The above figure shows in blue the time-profile at 37.5 MHz obtained from beamforming the XST observation and in orange the corresponding BST profile. Both are perfectly identical, as expected. The Mini-Array pair being roughly East-West orientated implies North-South beam fringes. The meridian transit of Cygnus A thus appears like a sinusoidal curve. The corresponding simulation is shown in green and some discrepancies can be noted: lower fringe amplitudes (mostly due to Cygnus A not being a perfect point source in the GSM skymodel) and phase-shift of the fringes (maybe due to a slight instrument shift from ideal pointing).

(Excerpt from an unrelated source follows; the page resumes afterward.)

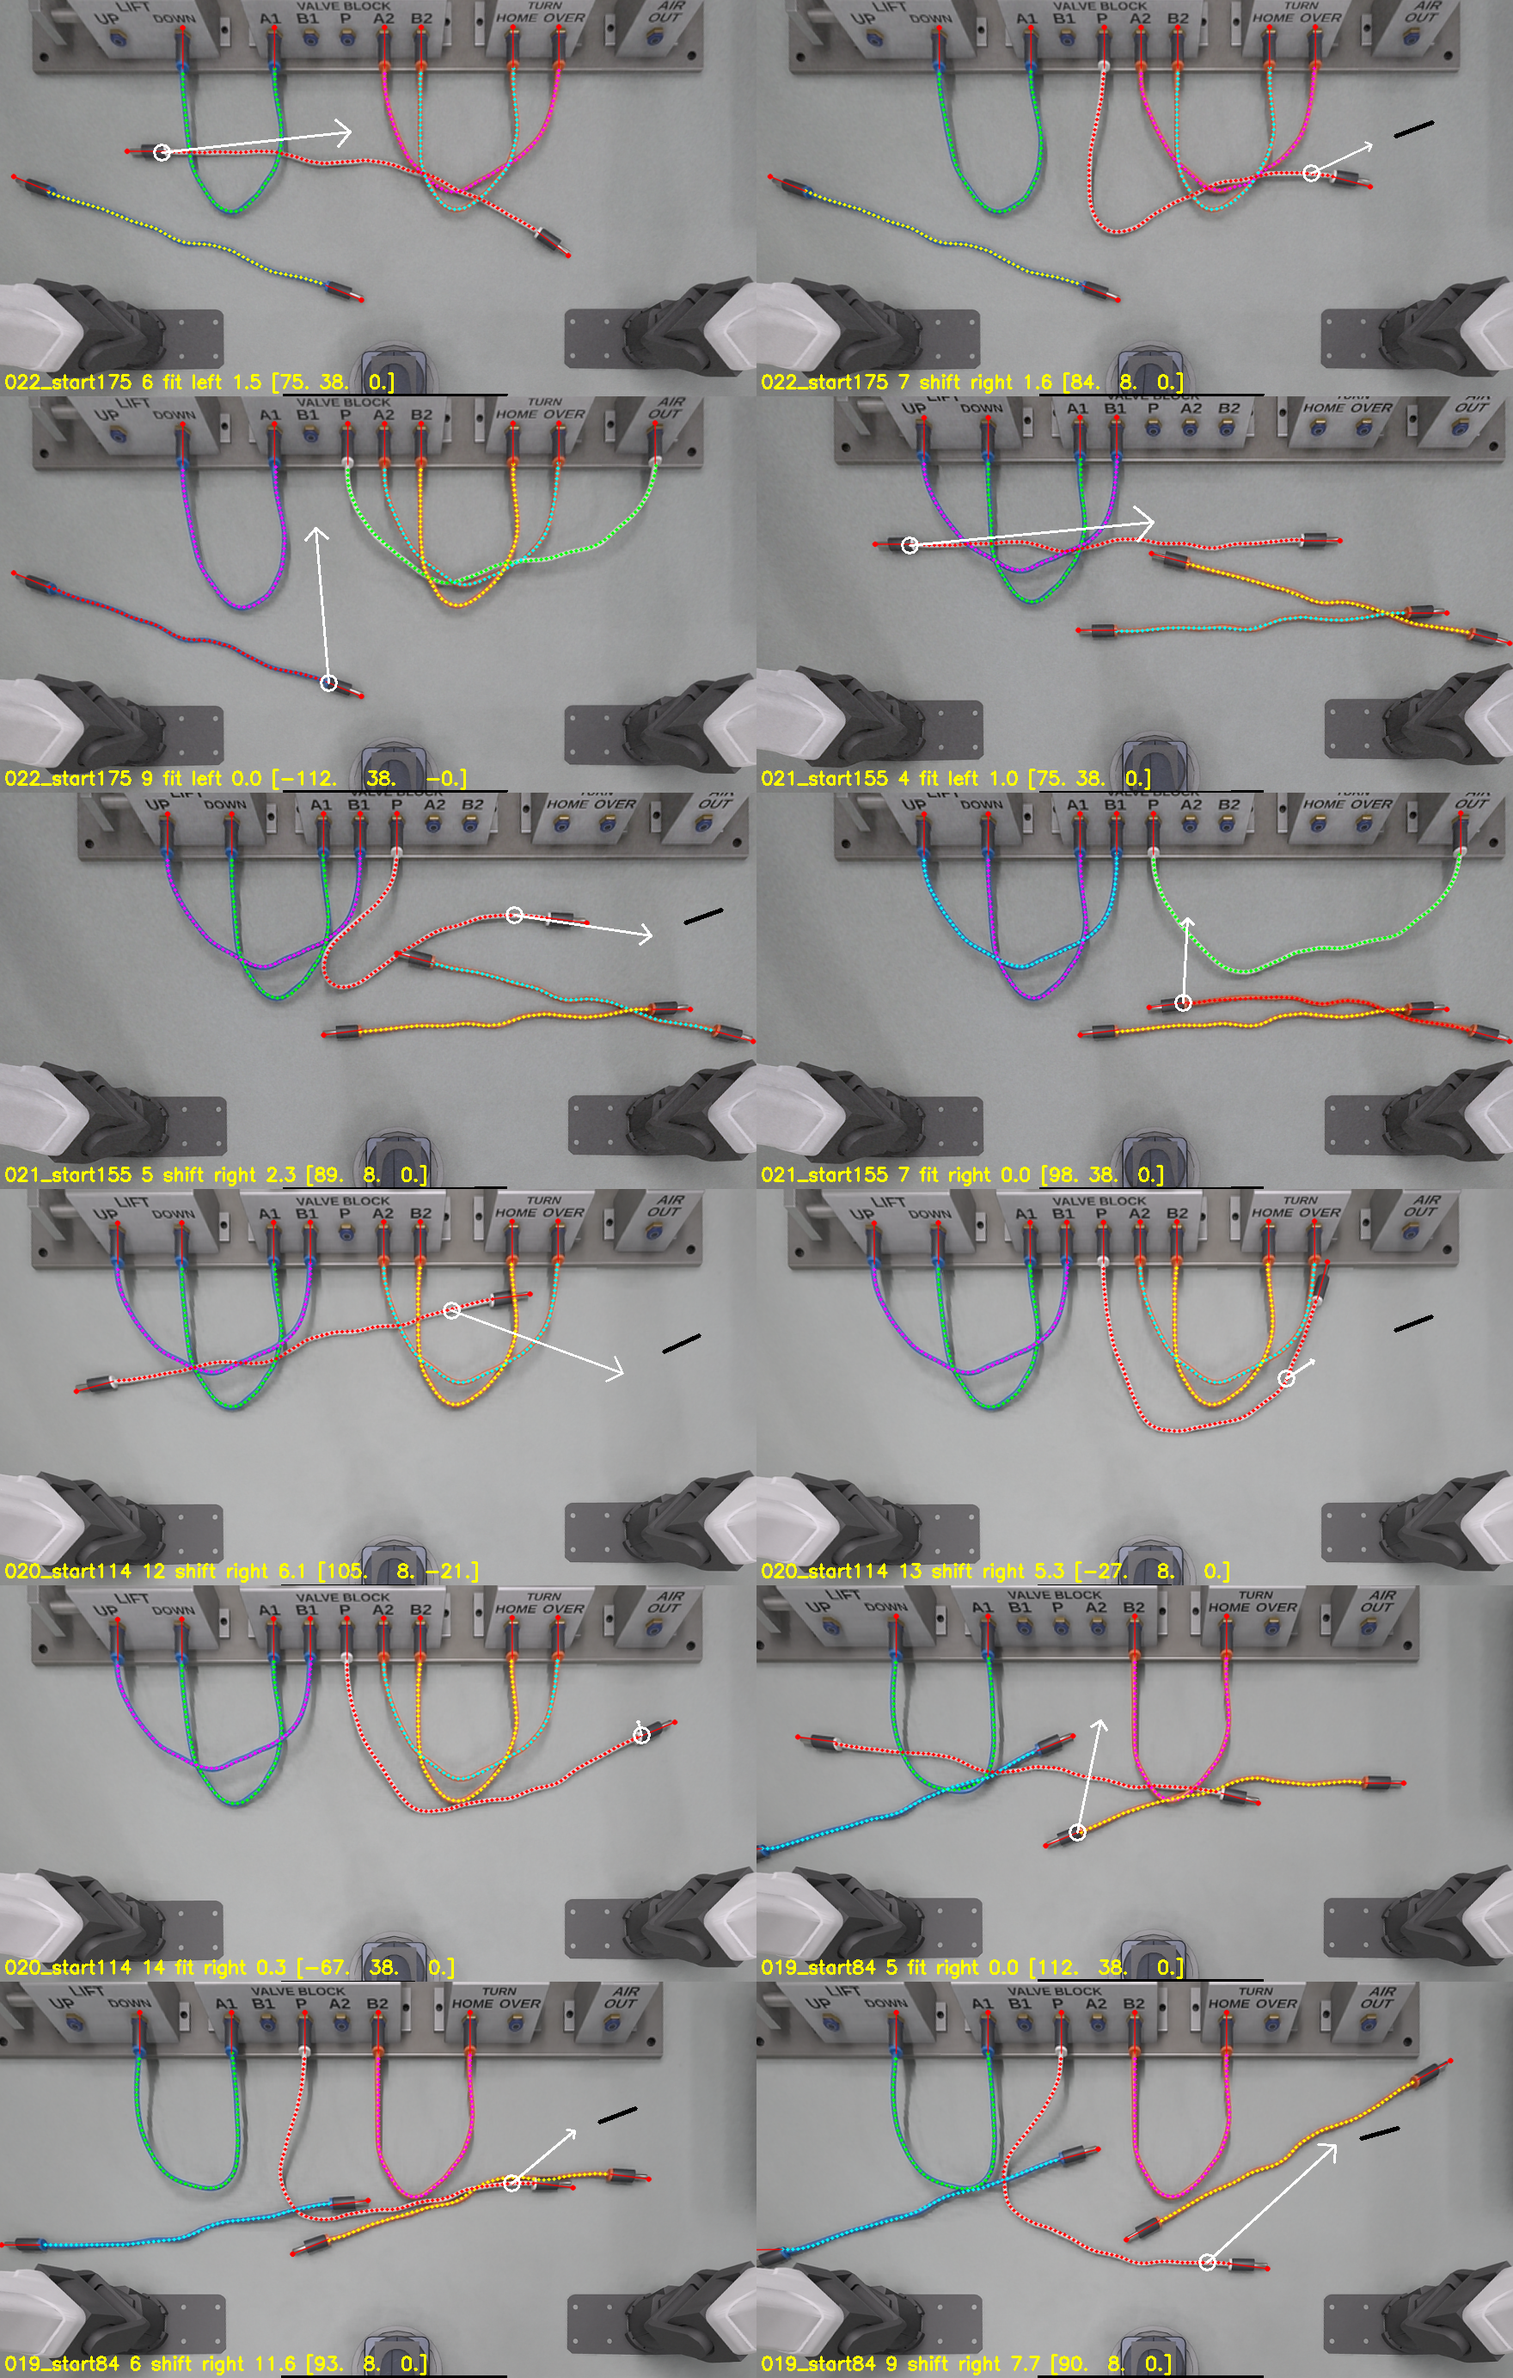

The same dataset can also be used to beamform any subset of NenuFAR Mini-Arrays, in particular the whole array. miniarrays variable is a list of the 56 Mini-Arrays names:

>>> miniarrays = np.arange(56)

The beamform() method is once again called with this new Mini-Array subset in input, and the results are stored in the SData object bst_d:

>>> bst_d = xst.beamform(
        az=bst.azdig[0],
        el=bst.eldig[0],
        pol=bst.polar,
        ma=miniarrays,
        calibration='default'
    )

A simulation can also be made using the (almost) same array configuration while calling azel_transit() after having defined a coordinate object with ho_coord():

>>> from nenupy.astro import ho_coord
>>> transit_altaz = ho_coord(
        az=bst.azdig[0],
        alt=bst.eldig[0],
        time=bst.times[0]
    )
>>> simu = HpxSimu(
        freq=xst.freqs[freq_idx],
        resolution=0.5,
        ma=miniarrays,
        polar=bst.polar
    )
>>> exposure = bst.times[-1] - bst.times[0]
>>> result = simu.azel_transit(
        acoord=transit_altaz,
        t0=bst.times[0] + exposure/2.,
        dt=TimeDelta(60, format='sec'),
        duration=exposure,
    )
_images/bst2xst_56mas.png

Note

It should be noted that the reconstructed beamformed observation (blue curve) was made with only 8 Mini-Arrays analog phased towards the meridian transit of Cygnus A, the other 48 were default phased at the local zenith. However, the simulation (orange curve) assumed that the 56 Mini-Arrays were analog phased towards the target. This, in addition to the skymodel uncertainties, are the main caveats for this comparison interpretation.